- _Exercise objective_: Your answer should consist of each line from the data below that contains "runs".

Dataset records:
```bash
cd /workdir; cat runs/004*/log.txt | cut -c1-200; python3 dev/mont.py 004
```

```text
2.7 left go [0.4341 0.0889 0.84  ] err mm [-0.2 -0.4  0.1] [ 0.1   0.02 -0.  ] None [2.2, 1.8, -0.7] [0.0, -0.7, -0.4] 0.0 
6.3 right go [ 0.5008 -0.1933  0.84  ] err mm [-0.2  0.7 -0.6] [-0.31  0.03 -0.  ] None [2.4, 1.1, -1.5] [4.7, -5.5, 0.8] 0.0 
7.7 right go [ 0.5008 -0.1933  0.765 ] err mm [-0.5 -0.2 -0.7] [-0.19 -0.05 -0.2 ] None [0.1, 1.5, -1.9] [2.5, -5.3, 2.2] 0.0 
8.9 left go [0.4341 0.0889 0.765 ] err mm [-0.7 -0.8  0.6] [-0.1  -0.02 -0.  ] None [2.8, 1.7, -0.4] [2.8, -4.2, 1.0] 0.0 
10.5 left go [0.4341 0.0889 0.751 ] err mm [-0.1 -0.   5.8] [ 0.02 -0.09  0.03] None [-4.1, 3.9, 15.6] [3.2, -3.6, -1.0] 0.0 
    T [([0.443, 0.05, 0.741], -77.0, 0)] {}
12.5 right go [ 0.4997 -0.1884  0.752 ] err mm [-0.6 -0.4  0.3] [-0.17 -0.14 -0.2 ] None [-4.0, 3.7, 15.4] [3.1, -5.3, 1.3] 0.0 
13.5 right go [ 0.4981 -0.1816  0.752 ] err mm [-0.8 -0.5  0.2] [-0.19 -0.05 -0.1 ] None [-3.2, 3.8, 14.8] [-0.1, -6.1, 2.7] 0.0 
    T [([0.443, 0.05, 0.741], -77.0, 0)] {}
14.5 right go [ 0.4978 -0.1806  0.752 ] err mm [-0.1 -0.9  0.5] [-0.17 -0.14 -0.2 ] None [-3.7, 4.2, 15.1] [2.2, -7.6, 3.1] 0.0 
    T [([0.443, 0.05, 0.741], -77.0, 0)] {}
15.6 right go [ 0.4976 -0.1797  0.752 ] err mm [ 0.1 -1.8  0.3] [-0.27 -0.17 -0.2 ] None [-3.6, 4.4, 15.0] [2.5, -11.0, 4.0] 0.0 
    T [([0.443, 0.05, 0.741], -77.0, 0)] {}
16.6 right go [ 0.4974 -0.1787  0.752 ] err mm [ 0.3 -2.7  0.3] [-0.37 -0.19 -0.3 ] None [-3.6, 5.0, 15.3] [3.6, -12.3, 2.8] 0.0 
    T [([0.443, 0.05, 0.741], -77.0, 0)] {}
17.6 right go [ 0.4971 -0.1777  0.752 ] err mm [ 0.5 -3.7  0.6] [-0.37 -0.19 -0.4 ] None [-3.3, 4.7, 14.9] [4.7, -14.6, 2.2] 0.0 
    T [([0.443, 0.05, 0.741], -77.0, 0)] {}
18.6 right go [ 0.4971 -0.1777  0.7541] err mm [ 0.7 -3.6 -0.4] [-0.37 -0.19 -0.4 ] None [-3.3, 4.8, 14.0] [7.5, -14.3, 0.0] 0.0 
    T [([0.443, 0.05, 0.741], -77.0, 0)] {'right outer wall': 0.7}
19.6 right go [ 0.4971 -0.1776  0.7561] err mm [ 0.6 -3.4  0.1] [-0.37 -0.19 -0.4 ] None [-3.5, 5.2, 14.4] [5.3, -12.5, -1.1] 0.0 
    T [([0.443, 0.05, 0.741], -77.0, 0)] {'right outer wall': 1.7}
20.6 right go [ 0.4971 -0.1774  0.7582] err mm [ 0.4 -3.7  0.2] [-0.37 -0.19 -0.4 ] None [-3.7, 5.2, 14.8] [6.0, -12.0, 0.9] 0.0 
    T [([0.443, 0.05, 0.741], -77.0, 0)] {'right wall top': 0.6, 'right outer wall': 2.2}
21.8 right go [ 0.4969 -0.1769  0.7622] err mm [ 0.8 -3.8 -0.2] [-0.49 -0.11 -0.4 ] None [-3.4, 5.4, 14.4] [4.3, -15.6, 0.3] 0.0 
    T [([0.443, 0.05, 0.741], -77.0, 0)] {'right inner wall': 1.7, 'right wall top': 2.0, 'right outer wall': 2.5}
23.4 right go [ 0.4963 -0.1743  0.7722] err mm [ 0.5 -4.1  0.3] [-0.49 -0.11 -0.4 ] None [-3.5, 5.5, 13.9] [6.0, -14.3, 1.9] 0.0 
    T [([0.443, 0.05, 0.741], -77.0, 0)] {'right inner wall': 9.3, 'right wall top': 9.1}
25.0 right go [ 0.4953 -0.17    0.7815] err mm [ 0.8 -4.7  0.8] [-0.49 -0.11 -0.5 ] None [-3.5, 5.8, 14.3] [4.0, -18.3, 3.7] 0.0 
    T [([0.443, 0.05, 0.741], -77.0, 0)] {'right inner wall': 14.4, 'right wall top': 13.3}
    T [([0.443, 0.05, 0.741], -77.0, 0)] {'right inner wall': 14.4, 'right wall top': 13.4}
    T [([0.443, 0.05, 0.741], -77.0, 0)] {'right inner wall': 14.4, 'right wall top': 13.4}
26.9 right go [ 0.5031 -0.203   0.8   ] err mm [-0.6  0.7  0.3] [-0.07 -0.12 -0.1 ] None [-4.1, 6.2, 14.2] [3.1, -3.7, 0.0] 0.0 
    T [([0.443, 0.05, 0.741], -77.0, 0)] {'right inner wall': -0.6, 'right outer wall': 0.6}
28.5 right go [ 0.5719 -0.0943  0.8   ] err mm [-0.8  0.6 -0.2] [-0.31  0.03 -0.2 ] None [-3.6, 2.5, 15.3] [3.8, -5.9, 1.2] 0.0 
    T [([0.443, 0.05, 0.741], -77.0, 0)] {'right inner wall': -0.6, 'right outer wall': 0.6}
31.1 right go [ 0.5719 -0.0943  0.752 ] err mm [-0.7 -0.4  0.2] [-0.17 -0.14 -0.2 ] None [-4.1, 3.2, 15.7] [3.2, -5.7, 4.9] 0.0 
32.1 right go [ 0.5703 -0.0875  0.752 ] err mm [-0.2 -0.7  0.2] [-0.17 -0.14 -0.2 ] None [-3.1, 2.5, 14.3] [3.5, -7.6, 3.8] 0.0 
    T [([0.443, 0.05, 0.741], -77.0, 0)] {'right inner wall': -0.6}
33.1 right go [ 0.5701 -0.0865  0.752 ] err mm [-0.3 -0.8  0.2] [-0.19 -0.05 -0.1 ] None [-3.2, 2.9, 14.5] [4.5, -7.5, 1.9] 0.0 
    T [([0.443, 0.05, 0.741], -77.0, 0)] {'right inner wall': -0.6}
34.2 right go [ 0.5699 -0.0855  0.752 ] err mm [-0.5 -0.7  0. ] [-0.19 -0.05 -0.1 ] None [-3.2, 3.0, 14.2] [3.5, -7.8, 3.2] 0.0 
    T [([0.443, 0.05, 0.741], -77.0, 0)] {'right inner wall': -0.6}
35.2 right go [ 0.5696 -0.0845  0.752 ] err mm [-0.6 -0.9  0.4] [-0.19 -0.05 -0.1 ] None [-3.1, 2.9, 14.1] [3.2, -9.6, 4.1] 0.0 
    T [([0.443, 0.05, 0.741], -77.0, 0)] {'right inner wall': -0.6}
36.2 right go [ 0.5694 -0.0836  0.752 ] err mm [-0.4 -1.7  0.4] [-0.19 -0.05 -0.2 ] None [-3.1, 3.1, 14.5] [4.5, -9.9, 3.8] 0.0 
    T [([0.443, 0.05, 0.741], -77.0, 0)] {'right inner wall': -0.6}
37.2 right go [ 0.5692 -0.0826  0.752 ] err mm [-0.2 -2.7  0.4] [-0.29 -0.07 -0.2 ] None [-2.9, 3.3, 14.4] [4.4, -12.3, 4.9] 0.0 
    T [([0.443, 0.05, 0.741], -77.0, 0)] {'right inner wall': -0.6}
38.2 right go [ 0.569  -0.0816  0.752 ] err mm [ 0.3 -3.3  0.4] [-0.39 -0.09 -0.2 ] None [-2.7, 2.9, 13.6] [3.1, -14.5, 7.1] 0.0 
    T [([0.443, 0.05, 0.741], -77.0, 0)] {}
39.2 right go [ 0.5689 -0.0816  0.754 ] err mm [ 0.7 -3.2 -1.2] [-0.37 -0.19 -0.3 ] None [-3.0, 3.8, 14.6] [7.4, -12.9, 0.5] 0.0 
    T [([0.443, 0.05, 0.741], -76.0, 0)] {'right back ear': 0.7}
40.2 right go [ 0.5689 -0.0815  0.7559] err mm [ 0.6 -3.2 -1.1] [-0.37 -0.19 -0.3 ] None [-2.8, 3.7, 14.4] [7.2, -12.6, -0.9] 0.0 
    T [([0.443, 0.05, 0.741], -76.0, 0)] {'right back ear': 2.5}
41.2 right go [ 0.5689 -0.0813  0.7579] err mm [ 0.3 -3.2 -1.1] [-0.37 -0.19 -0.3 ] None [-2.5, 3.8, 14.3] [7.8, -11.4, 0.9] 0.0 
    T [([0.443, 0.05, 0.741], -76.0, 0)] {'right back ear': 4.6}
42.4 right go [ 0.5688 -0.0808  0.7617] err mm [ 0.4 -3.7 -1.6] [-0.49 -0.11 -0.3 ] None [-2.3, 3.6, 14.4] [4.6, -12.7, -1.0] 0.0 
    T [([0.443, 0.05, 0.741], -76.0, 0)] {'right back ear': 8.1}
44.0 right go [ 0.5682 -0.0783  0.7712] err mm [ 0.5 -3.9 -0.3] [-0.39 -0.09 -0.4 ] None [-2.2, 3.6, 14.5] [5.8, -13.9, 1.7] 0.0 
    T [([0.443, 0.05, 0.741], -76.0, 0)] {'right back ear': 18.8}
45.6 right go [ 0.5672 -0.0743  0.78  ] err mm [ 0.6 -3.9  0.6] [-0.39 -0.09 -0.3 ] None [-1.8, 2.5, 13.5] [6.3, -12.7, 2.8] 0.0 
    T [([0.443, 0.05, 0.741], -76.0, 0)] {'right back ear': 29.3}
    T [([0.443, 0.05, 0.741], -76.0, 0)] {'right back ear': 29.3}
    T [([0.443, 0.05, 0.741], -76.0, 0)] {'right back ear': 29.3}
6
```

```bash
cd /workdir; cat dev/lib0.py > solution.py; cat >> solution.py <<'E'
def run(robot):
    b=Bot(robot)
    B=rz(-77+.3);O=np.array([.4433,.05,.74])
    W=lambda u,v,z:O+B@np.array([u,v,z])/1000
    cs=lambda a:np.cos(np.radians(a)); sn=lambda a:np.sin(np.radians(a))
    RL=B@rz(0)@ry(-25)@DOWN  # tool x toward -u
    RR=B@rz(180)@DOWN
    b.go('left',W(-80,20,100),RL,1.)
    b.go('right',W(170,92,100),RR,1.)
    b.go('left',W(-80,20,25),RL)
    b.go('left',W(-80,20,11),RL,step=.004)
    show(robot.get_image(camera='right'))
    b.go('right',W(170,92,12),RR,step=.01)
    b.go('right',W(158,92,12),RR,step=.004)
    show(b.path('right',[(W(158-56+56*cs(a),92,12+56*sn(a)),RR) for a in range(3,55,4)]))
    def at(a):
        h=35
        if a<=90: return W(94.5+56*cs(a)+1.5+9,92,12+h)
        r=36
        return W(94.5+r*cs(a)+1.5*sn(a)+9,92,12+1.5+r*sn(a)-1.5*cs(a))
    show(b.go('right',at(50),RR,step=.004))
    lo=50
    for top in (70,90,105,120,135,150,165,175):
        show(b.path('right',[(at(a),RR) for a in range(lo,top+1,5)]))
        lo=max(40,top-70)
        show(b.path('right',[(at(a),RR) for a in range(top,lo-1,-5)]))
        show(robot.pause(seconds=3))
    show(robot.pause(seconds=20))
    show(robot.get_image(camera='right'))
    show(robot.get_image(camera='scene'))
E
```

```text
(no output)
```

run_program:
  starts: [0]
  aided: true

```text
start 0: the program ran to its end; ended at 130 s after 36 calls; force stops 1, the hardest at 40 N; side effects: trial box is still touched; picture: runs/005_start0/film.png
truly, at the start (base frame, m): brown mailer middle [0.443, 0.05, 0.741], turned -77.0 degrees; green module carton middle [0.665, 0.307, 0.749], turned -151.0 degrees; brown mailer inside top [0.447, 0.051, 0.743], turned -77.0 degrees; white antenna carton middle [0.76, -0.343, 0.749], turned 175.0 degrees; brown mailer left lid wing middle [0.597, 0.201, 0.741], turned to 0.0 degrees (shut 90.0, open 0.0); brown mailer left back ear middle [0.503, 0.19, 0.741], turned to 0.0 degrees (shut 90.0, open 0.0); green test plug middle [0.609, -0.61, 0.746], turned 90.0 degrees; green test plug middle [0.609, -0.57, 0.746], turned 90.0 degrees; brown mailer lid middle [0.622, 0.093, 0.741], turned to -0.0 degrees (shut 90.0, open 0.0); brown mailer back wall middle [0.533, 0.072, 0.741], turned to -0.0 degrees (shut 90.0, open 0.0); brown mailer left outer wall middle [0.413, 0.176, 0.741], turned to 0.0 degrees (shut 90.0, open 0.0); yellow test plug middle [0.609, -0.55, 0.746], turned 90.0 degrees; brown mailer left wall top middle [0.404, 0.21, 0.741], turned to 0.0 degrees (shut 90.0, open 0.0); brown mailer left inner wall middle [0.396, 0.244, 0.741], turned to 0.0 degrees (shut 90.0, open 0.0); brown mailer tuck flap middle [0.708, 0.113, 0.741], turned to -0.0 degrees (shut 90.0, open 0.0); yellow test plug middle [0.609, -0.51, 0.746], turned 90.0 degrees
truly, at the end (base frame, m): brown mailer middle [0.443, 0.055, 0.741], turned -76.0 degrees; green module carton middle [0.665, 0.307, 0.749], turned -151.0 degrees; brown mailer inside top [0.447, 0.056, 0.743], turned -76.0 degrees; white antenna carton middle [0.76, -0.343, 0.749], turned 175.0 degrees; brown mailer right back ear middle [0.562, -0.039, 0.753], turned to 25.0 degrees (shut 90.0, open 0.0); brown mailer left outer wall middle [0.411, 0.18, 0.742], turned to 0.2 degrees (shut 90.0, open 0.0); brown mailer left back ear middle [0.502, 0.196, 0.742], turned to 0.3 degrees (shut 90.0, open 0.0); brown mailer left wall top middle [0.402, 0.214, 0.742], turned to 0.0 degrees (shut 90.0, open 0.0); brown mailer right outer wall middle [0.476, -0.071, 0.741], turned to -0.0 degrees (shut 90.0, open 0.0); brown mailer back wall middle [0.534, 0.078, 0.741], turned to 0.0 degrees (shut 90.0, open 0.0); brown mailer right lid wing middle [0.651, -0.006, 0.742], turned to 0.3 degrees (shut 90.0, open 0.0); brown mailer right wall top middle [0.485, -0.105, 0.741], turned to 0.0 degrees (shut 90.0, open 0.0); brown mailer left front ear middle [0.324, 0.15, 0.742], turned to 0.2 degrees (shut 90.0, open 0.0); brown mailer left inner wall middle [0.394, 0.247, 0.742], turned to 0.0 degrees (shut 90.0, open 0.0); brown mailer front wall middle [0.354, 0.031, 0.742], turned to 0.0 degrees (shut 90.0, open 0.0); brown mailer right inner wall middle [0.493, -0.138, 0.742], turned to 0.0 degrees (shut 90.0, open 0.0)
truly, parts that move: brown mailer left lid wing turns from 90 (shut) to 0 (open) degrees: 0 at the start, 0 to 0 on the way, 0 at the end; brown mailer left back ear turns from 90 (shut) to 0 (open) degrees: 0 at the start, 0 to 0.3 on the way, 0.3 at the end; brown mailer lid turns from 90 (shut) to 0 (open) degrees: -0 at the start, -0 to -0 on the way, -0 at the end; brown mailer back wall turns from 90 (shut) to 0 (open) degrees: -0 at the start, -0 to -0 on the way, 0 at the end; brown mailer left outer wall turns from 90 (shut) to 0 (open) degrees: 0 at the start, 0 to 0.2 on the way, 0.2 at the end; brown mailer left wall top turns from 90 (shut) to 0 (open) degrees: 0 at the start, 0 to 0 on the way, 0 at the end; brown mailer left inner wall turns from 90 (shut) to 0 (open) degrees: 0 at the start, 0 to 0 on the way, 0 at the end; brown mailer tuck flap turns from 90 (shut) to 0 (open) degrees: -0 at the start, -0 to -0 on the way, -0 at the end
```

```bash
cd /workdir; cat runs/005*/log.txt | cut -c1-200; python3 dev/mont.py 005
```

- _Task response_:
cd /workdir; cat runs/004*/log.txt | cut -c1-200; python3 dev/mont.py 004
start 0: the program ran to its end; ended at 130 s after 36 calls; force stops 1, the hardest at 40 N; side effects: trial box is still touched; picture: runs/005_start0/film.png
cd /workdir; cat runs/005*/log.txt | cut -c1-200; python3 dev/mont.py 005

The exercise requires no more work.